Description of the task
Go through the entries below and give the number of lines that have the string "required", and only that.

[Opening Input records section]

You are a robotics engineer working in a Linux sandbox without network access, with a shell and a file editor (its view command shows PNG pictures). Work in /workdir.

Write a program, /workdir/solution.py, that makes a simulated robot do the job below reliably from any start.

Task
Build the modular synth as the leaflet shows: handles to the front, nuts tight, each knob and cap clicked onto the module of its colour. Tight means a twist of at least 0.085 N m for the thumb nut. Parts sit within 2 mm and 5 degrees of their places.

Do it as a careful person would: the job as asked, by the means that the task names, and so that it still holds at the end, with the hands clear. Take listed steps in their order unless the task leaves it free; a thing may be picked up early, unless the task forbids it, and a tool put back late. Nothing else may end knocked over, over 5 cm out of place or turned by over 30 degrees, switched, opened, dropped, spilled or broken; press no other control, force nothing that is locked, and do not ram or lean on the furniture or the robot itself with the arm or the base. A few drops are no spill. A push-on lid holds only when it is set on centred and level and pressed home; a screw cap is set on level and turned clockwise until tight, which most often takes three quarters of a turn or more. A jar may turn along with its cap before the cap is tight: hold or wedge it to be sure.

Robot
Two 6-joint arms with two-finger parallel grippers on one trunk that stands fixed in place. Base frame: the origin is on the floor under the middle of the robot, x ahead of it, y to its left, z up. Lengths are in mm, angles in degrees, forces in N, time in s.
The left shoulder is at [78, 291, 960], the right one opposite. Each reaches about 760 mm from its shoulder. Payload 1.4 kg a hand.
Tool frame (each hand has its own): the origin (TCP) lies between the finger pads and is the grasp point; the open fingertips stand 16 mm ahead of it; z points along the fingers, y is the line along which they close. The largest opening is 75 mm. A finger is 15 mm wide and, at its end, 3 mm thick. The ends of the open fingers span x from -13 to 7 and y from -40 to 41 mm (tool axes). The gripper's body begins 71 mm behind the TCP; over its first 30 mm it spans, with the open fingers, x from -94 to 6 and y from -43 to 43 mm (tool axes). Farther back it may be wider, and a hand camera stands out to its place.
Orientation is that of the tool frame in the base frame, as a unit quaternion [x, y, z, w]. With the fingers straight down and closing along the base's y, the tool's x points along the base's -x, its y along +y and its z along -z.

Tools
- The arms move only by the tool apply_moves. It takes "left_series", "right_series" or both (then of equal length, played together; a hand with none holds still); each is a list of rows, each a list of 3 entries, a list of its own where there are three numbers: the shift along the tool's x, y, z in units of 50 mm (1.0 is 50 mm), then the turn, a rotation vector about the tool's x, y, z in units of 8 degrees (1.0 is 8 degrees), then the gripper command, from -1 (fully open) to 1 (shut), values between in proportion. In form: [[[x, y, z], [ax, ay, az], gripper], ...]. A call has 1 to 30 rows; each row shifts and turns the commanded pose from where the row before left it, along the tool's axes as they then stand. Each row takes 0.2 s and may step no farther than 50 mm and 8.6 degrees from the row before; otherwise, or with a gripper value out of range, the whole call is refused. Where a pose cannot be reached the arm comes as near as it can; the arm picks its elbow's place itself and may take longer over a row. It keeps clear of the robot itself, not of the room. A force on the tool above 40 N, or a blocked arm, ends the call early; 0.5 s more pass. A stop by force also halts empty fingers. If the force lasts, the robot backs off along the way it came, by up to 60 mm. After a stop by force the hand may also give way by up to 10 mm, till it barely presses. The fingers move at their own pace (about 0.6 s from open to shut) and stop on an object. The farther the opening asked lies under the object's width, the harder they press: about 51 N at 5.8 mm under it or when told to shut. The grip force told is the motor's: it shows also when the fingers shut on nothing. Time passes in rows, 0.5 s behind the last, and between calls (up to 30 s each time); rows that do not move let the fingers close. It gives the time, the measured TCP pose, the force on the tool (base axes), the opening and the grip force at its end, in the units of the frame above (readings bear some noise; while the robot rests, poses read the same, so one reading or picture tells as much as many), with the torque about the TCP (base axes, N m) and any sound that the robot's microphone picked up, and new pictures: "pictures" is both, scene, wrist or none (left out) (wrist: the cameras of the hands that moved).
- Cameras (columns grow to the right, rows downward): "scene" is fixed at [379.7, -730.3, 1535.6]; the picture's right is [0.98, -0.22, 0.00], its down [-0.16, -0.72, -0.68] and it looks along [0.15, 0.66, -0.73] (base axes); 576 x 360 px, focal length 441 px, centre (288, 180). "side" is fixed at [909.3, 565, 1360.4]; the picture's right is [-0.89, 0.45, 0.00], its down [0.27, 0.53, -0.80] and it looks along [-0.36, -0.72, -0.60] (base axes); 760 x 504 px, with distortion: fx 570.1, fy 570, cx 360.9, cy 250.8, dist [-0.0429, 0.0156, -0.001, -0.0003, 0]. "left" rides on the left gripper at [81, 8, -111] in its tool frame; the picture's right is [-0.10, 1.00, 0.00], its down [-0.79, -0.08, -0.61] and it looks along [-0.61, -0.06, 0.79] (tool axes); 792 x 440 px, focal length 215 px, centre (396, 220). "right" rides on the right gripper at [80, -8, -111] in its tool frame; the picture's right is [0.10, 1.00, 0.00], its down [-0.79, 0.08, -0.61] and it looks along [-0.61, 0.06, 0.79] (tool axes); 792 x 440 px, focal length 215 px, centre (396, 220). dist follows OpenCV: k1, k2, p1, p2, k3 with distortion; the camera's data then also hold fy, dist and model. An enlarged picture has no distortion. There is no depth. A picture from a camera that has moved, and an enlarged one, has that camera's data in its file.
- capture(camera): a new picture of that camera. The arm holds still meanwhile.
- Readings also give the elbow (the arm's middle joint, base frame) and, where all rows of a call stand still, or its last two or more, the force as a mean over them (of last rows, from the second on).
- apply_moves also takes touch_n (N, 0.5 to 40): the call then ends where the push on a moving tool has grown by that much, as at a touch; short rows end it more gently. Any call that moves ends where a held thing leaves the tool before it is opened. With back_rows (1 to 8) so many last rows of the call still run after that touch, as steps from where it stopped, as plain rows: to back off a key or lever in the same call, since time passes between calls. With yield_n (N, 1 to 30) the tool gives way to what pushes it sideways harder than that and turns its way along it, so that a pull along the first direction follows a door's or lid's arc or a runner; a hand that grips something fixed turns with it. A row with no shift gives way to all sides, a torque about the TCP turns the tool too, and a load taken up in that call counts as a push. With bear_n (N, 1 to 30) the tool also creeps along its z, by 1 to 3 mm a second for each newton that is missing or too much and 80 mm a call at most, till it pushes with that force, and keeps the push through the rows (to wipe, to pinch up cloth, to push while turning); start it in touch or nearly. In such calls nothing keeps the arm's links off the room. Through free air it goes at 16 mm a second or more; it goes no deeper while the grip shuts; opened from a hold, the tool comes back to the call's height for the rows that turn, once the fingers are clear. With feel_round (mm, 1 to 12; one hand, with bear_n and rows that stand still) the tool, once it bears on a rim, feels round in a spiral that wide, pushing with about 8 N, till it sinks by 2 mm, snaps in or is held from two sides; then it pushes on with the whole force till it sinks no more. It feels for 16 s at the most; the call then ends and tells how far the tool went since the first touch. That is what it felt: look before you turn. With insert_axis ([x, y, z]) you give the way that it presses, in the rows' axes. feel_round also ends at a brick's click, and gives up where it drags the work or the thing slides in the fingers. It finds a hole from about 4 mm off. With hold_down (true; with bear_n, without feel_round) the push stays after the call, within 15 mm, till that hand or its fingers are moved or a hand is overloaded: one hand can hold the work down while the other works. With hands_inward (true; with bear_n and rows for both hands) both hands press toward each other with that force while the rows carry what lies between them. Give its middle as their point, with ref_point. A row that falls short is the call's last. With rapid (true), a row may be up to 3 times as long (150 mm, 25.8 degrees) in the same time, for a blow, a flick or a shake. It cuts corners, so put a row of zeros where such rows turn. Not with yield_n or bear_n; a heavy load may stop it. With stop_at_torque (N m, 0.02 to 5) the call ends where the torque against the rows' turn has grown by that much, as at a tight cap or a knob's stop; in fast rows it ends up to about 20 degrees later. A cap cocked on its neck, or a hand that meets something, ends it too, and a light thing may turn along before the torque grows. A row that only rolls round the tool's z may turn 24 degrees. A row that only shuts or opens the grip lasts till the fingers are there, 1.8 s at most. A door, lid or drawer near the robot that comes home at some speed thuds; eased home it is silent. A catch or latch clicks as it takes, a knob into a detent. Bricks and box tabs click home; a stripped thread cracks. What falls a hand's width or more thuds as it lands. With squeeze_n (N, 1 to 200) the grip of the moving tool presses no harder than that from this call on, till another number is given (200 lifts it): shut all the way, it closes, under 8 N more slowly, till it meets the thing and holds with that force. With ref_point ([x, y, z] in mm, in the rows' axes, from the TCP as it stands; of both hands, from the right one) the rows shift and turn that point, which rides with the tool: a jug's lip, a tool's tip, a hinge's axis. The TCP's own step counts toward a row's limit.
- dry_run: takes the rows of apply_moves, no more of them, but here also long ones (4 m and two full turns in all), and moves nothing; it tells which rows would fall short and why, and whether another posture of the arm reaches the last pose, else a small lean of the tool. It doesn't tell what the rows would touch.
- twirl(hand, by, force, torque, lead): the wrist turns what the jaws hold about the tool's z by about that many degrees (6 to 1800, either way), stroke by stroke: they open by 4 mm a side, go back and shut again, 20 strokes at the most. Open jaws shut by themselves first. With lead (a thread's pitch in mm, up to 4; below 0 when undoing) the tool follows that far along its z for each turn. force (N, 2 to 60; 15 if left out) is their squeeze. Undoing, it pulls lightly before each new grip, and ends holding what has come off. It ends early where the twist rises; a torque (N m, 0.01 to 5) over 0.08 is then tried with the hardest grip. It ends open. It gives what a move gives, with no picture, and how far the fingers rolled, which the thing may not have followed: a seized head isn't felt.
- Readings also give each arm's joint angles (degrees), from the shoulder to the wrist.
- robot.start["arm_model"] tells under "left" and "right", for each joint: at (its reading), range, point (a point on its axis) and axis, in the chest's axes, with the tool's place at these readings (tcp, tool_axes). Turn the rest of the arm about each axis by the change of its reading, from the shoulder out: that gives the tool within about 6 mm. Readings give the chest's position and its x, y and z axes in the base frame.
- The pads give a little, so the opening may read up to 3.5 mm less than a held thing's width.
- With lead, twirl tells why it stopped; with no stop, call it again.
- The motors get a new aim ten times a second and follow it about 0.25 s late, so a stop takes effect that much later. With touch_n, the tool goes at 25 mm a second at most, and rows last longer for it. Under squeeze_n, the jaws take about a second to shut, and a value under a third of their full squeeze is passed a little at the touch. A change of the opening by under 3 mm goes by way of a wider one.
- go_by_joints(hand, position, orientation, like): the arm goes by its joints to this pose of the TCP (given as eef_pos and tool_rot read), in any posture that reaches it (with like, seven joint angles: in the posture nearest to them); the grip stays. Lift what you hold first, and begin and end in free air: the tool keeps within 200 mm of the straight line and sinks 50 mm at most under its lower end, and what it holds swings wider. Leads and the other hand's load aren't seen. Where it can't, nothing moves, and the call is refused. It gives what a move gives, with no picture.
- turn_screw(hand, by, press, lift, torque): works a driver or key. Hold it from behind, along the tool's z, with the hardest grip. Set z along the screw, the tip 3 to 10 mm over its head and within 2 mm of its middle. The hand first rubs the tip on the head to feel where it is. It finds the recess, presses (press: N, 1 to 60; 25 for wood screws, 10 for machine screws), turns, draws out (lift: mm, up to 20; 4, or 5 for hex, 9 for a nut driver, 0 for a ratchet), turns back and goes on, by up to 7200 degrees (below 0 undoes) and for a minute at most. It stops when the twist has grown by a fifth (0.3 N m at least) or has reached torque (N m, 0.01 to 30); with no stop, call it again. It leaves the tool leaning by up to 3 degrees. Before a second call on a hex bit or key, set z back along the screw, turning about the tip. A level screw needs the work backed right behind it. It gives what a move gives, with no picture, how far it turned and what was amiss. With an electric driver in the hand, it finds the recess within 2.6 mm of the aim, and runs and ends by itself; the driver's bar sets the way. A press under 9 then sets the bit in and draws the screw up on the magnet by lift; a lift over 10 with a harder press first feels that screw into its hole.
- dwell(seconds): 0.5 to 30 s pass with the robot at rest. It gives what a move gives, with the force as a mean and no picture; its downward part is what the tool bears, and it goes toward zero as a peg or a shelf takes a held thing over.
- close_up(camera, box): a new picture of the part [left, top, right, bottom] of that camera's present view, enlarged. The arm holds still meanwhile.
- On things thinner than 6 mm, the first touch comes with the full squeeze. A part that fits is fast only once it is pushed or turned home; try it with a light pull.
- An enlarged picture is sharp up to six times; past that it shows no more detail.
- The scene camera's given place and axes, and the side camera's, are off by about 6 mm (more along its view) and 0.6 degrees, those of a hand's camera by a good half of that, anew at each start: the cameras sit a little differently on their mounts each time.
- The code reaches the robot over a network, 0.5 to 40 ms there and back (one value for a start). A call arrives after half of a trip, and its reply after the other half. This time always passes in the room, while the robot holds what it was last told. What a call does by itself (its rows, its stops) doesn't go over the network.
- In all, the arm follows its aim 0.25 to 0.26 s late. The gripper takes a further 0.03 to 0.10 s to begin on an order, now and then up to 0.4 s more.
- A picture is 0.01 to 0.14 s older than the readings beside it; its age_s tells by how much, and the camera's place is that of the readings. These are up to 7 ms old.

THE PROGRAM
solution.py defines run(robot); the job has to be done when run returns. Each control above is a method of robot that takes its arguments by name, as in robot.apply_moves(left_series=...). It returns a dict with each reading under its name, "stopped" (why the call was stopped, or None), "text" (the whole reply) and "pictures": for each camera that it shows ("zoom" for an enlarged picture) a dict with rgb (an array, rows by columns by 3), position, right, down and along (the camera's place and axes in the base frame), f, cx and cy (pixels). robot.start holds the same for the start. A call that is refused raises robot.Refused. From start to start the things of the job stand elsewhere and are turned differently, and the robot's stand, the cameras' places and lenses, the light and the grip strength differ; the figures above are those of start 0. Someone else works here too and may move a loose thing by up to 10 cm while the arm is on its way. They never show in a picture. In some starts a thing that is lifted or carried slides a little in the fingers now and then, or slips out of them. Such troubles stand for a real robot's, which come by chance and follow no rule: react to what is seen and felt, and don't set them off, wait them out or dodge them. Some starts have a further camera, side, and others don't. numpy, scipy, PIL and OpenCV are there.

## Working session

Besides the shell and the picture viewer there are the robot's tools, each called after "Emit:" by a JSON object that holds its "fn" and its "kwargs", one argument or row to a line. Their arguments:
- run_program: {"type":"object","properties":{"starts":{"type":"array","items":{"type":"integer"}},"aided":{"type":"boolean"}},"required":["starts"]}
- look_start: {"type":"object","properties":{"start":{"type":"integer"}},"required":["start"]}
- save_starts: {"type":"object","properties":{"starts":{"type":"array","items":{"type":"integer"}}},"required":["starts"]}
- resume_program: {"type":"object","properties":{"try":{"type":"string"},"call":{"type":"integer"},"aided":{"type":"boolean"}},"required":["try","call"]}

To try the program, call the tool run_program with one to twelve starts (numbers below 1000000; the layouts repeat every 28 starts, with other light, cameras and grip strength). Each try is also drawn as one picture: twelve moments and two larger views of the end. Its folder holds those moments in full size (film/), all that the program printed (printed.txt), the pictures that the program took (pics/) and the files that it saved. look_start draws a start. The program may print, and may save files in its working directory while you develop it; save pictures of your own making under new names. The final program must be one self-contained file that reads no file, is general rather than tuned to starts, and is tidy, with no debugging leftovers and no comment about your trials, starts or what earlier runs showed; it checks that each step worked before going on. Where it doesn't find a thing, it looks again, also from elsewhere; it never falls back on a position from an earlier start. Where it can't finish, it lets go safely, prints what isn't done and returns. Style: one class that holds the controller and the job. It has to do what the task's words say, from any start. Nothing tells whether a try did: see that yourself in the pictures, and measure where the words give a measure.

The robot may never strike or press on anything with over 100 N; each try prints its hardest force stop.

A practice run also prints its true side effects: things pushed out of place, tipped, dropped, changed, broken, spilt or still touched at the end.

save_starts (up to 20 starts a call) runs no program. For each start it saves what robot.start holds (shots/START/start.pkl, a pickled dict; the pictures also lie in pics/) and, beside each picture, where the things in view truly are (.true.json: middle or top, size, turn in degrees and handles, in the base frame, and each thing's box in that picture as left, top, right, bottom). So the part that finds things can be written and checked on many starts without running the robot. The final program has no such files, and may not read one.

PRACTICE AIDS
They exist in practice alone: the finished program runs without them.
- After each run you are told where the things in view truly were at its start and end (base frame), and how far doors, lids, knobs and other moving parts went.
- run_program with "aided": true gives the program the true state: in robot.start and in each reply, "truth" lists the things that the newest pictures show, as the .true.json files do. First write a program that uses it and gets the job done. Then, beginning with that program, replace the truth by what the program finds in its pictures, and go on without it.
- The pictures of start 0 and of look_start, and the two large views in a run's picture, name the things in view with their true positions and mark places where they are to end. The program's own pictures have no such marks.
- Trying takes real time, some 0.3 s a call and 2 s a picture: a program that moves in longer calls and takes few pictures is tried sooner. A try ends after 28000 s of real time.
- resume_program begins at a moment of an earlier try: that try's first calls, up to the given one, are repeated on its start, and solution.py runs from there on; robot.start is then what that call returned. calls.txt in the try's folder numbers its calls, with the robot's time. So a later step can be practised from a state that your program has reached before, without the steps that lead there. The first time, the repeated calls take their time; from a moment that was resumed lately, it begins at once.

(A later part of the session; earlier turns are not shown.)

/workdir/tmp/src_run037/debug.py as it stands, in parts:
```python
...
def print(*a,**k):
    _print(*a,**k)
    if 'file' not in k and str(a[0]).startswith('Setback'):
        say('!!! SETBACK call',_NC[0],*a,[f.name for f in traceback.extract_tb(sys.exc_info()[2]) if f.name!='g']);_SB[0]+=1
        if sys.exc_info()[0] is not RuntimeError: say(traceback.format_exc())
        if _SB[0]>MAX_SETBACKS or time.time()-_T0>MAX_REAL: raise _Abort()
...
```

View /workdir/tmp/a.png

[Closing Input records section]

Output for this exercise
4